Understanding the Candidate-Recruiter Relationship


A candidate utilises recruiters to speed up the process and take advantage of inside knowledge regarding upcoming opportunities, industry insight, and career advice. He or she has spent hours, even days, writing a CV and cover letter. As follows, candidates expect recruiters to respond to open vacancy applications immediately. 


From your perspective (the recruiter), however, this is both commonplace and unjust. Hours are spent trawling through hundreds of CVs on a daily basis. On top of that, you have an exhaustive list of recruitment responsibilities that includes endless phone calls and social media monitoring. You’re client-driven: you work for clients and must fulfill their needs. So you’re not going to force a round peg into a square hole simply to remove a candidate from your list. Your placement total is small, relative to what it could be, because it’s somewhat rare to source an individual with the appropriate experience, expertise, and personality for a specific role.

Again, understandable.

One of the Biggest Complaints in Recruitment

You know that candidates will be appreciative of your work in the long run. Even if they don’t get a specific job, you keep their CVs stored in your inbox or CRM just in case an appropriate open vacancy does turn up. But in the moment, candidates are often blinded by their job search, and they demand quick response times. A candidate may perceive your lack of response as a lack of respect.

Give Feedback – Don’t Burn Your Bridges

The worst case scenario is losing a candidate. Candidates who don’t get placed might think that it has been a waste of time to work with your company and – thanks to today’s social media-savvy world – your reputation can be damaged.

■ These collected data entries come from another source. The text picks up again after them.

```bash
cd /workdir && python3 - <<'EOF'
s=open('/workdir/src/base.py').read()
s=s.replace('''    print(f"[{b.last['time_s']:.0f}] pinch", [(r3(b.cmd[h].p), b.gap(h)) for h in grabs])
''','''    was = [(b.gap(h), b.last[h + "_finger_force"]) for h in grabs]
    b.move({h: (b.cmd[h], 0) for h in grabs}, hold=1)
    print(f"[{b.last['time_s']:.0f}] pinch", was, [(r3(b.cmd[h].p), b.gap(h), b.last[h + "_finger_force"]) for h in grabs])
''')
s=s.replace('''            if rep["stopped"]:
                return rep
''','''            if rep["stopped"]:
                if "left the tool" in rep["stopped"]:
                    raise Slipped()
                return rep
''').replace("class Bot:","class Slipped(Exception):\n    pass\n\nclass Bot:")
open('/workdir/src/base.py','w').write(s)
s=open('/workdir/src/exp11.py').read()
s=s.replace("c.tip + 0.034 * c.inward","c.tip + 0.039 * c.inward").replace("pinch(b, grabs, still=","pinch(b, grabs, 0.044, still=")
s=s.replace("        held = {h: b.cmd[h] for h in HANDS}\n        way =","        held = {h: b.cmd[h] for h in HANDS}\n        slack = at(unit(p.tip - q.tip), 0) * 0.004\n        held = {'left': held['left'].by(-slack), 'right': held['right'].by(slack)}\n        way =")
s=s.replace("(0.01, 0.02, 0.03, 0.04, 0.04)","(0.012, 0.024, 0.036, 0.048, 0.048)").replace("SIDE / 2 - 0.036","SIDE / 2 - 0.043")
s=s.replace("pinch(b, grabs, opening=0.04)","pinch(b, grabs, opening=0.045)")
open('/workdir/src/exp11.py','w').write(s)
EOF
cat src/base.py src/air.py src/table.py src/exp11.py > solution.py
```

Unfortunately, we are all human. We cannot read minds. But relationships drive business. So what can you, as a recruiter, do to change this?

Be transparent – reassure the candidate that his or her CV hasn’t disappeared into a black hole. When candidates don’t get a job that they applied for, give feedback. There are so many reasons that are out of a candidate’s control that can get in the way of a placement:                            

  • The role has been filled by someone else
  • The candidate is over- or under-qualified
  • The organisation wants a different fit
  • The role has now closed, and the company has decided to shift internal responsibilities or outsource

While it’s important to give feedback, you’re obviously busy, so you’re unlikely to call each rejected candidate on the telephone. Why not create a set of draft email templates to send for each of the above circumstances? To make things even easier, why not input these email templates into an ATS and send personalised rejection emails out with the click of a button? Whatever your chosen mode of communication, convey the message as promptly, sincerely, and professionally as possible.

You can even go one step further and use your insider knowledge to let candidates know about roles that might be a better fit and are likely to come up in the near future – just take a look at your candidate pipeline. This may seem like an ironic suggestion, given the aforementioned appreciation of your busy schedule, but trust us: putting in a little extra effort can put you way ahead of the rest.